Note: Like this serialized long story/novella? Paypal to vanderworld at hotmail.com. Donations above $21 will entitle you to a free copy of initial anthology or stand-alone book appearance. Context:
Living on a far-distant planet, Doctor Mormeck works for strange beings that might or might not be angels. Mormeck helps conduct surveillance experiments across alternate realities, currently focused on a hundred thousand alt-Earths. When an avatar of Mormeck is sent to a war-torn winter city to investigate a mysterious Presence, the doctor will become embroiled an ever-widening conflict.
Archive is here, Journals of Mormeck, and first entry is here.
Komodo dragons have a strange history across the universe. They exist in two basic forms. The first is the seemingly normal large-sized lizard version found across most alt-Earths. This version is actually a trans-dimensional creature that exists in several places at once. A gland that imbues its saliva with a slow-acting toxin also provides the creature with its ability to populate so many realities simultaneously. The saliva can be used to travel across dimensions by anyone, but your travel will only last a few weeks, and then you will die unless you have the exceedingly rare antidote. As you lie in paralysis somewhere far from where you originated, the komodo will catch up to you and feast upon you. And you will wonder why you thought you could outrun what no one can outrun.
The komodos that found me taking shelter by leaning against a supporting wall in an abandoned, roofless warehouse were not this first variety. The normal variety isn’t intelligent. The normal variety is somewhat ponderous and stupid, and operates by instinct alone. But the second kind, the King Komodos as they’re called by some, are intelligent, and they can thread and stitch their way across universes and time, although with a somewhat more chaotic agenda than the angels. Which is to say, theirs is a rambunctious and irreverent rule and they trouble the angels much as a violent storm might someone living in a cabin. You don’t take it personally.
But I took it personally. King Komodos are huge and like their distant cousins they too exist many places simultaneously. Unlike those cousins, the King Komodos are invisible due to an incredibly sophisticated camouflage feature. So at first I thought they were just the beginnings of a storm, except that the waves of invisibility that surged across where the ceiling should have been became too regular, rippled too closely to a reptilian shape. Clearly, in many other realities, this warehouse had a ceiling; they weren’t flying across air. Soon, the half-dozen King Komodos roiling around the warehouse became more visible to me—like long, wave-wide quick-silver tongues of water flashing through the air, with a hint of scales at times, a quick flash of claw, a suggestion of a curious and brazen eye. I could hear the sound of their scuttling gallop, which unnerved me more than anything. They sounded like they were the size of small elephants, with the sticky toes of geckoes. There was a kind of clean heat of a stink, too—it was odd and full of spice but it needled through your nostrils and was gone before returning a few minutes later.

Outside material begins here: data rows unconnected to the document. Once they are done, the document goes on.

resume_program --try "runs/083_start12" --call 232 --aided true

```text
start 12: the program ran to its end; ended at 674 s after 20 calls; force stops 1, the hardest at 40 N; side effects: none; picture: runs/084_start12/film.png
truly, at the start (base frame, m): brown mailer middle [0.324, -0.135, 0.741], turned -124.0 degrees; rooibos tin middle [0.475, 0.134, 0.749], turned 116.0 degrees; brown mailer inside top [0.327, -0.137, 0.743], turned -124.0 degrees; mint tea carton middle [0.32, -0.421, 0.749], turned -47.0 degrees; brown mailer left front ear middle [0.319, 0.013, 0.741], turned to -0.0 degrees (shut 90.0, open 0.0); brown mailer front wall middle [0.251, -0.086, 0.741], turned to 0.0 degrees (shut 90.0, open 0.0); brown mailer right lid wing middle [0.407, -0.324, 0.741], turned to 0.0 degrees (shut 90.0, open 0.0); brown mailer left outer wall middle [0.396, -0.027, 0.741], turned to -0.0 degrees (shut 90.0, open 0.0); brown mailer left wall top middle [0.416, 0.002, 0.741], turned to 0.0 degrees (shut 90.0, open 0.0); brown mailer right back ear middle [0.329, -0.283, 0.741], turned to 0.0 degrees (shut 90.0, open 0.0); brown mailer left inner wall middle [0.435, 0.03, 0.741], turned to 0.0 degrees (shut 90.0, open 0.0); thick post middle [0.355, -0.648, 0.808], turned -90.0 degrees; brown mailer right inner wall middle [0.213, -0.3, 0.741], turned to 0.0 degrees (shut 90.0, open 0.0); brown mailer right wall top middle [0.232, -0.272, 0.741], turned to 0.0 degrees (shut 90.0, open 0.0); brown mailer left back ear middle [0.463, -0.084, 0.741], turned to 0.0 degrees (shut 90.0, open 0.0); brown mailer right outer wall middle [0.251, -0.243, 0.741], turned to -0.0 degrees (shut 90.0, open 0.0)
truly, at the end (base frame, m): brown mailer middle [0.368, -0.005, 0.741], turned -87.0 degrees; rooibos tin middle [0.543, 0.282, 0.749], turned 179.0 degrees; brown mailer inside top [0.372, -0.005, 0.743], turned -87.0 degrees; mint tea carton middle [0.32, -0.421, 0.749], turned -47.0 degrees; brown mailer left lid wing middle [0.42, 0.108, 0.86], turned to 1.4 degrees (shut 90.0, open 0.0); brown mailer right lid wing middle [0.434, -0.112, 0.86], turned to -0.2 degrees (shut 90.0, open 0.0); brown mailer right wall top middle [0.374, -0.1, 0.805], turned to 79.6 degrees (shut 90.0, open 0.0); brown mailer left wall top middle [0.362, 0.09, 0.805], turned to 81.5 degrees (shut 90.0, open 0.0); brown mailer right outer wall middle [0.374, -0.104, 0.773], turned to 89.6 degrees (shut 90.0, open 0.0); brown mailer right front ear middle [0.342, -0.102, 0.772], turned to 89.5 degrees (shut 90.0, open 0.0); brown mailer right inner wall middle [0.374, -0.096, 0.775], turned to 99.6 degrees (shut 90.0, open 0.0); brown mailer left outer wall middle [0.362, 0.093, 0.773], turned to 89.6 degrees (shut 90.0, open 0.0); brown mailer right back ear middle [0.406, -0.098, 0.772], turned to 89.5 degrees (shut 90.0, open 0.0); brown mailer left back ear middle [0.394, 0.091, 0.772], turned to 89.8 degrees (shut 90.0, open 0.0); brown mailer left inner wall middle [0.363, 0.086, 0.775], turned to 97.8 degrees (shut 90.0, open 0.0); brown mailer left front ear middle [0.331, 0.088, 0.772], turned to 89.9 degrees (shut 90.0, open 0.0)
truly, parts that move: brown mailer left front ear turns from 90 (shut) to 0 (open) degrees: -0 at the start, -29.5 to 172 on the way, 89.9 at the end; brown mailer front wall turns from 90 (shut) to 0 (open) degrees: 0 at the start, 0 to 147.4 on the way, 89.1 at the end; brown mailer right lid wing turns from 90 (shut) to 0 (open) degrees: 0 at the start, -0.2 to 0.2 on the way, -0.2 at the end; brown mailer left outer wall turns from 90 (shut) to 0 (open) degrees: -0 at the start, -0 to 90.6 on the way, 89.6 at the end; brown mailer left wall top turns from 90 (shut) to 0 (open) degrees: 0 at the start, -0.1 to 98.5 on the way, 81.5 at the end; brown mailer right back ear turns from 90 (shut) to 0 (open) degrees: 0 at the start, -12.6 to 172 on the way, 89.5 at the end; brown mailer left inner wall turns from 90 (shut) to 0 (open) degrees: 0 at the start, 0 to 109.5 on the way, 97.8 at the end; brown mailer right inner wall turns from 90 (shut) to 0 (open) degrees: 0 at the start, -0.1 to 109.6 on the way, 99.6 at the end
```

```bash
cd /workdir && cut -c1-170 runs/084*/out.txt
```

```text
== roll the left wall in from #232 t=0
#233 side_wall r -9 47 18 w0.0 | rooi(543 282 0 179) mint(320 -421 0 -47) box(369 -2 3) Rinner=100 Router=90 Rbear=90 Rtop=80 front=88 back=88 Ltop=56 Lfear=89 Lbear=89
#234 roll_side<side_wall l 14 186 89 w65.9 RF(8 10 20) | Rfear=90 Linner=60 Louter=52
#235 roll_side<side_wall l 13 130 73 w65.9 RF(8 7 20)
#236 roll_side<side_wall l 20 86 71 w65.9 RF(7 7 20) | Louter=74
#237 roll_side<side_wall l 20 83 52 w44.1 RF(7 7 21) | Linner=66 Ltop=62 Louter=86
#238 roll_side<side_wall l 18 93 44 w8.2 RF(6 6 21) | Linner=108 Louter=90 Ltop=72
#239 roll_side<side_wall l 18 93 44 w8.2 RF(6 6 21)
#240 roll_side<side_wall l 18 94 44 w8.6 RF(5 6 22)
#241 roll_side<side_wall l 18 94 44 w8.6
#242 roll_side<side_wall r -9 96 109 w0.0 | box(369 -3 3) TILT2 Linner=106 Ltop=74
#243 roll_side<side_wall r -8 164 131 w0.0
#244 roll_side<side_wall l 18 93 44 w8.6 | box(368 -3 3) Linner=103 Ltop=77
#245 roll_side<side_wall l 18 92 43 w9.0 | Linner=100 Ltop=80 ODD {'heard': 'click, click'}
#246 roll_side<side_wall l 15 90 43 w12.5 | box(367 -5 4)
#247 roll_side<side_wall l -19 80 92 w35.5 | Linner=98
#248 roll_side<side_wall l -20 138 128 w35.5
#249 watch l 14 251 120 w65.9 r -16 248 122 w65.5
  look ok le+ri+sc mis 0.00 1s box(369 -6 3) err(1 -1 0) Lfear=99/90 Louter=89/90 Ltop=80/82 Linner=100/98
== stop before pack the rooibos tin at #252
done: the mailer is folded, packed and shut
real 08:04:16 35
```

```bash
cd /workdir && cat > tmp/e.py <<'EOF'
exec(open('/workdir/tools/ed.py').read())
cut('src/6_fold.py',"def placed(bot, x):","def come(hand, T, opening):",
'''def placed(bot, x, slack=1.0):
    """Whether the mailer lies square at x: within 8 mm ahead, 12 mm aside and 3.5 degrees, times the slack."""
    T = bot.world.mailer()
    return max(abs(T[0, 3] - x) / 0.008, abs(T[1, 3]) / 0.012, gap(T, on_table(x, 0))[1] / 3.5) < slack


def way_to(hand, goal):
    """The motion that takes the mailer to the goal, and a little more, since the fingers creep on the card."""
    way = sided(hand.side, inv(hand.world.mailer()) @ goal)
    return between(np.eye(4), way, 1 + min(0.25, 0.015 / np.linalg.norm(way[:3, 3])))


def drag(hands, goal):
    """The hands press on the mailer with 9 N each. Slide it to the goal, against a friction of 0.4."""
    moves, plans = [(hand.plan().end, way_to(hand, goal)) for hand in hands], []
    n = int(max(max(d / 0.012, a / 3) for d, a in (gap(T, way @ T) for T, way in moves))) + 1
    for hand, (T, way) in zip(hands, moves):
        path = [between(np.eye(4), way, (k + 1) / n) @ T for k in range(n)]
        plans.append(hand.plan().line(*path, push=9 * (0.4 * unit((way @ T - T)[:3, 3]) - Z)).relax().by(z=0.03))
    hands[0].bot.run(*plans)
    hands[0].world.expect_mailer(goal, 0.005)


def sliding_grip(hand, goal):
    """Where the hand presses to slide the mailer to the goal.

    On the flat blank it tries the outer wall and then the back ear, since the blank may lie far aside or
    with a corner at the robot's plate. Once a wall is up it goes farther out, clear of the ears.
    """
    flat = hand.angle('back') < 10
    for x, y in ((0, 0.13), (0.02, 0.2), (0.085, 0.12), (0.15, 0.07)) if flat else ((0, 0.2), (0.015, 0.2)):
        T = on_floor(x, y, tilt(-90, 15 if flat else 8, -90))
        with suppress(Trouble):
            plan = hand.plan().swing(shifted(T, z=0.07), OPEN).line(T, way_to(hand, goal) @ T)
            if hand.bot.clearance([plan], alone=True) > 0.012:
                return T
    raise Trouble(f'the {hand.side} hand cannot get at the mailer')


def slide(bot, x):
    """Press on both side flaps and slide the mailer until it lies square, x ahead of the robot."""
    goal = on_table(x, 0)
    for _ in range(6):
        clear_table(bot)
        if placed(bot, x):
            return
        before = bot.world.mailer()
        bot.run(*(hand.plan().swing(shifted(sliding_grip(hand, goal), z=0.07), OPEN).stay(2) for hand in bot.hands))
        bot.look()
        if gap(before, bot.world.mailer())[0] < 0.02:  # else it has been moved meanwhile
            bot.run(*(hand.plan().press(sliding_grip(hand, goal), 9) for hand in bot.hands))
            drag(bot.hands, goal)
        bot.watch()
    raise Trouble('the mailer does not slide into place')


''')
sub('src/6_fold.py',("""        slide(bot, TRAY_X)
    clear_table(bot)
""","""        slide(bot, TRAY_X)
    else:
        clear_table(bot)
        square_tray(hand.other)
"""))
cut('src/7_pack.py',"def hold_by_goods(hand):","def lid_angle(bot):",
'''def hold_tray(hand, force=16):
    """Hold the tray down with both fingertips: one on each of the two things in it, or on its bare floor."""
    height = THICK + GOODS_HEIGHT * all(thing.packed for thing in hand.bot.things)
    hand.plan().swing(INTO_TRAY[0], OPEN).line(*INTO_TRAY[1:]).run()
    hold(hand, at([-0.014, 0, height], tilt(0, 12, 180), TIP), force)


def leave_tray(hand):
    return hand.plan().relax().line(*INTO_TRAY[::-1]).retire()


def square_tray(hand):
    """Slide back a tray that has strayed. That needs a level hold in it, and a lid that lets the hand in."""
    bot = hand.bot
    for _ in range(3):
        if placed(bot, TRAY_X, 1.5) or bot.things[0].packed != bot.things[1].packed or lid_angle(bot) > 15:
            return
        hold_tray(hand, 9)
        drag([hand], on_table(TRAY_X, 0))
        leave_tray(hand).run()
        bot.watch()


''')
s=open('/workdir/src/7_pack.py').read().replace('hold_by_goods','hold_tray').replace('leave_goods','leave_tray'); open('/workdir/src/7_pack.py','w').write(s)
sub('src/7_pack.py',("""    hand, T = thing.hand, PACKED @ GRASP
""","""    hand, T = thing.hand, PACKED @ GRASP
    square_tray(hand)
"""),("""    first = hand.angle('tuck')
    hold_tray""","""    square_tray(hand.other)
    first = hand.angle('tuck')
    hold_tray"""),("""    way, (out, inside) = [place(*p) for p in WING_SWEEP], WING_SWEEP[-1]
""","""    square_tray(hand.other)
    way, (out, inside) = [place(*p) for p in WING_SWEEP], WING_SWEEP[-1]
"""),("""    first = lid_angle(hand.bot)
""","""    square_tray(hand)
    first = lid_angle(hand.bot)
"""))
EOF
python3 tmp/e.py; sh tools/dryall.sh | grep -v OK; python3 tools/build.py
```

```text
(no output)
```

I stayed there, leaning against the wall, pretending not to notice them, because if I had been truly human, I wouldn’t have sensed them at all, unless they’d chosen to manifest. But something about my very ability to sense them drew them to me, made the Komodos realize I wasn’t human. A horrific breath scalded the side of my face and a scaly transparent snout as big as a battering ram smashed against me, make me fall to the floor. The snout again, flinging me to the center of the warehouse. I was dazed, scared for the first time since coming to the winter city.
A circle of translucent lizard flesh roiled and seethed around me like a whirlpool, and in the language of the angels they used for my benefit I began to hear their guttural yet sibbilant cursing.
It’s with the angels.”
“Yes, it is.”
“It thinks we can’t see it, that we don’t know what it is.”
“But we know what it is, don’t we?”
“A thing of the angels.”
“An angel-thing. Angel filth.”
“Angel-fucker. Angel-shitter. Angel-pisser.”
I panicked—I tried to run out of the circle, but it was like trying to run through a wall of pure muscle that smelled like spice. I fell back, bruised, and heard the weird huffing-chuckle that is the King Komodo’s most bloodthirsty expression of humor.
It wasn’t long after that. That circle spasmed close and closer and the great green-gold eyes became visible all around me and the snouts opened and the fangs pierced and I dampened my pain centers and the King Komodos lovingly rendered me down to bits of thrown-about and fought over flesh-and-blood. It didn’t take long. I might as well have jumped into the center of a half-dozen buzz saws.
When they were done, they quickly became distracted by something in another reality, and scuttle-galloped off, hissing and cursing.
Leaving me as just a foot in a shoe, with a little bit of ankle.
This was getting to be a habit.
…Except they did not know the true measure of me, Mormeck Outpost, whose every cell contains all of him. Who can regrow a body from a mote in god’s eye.
…Except their ungentle touch had left me knowing how to take on the form of a King Komodo.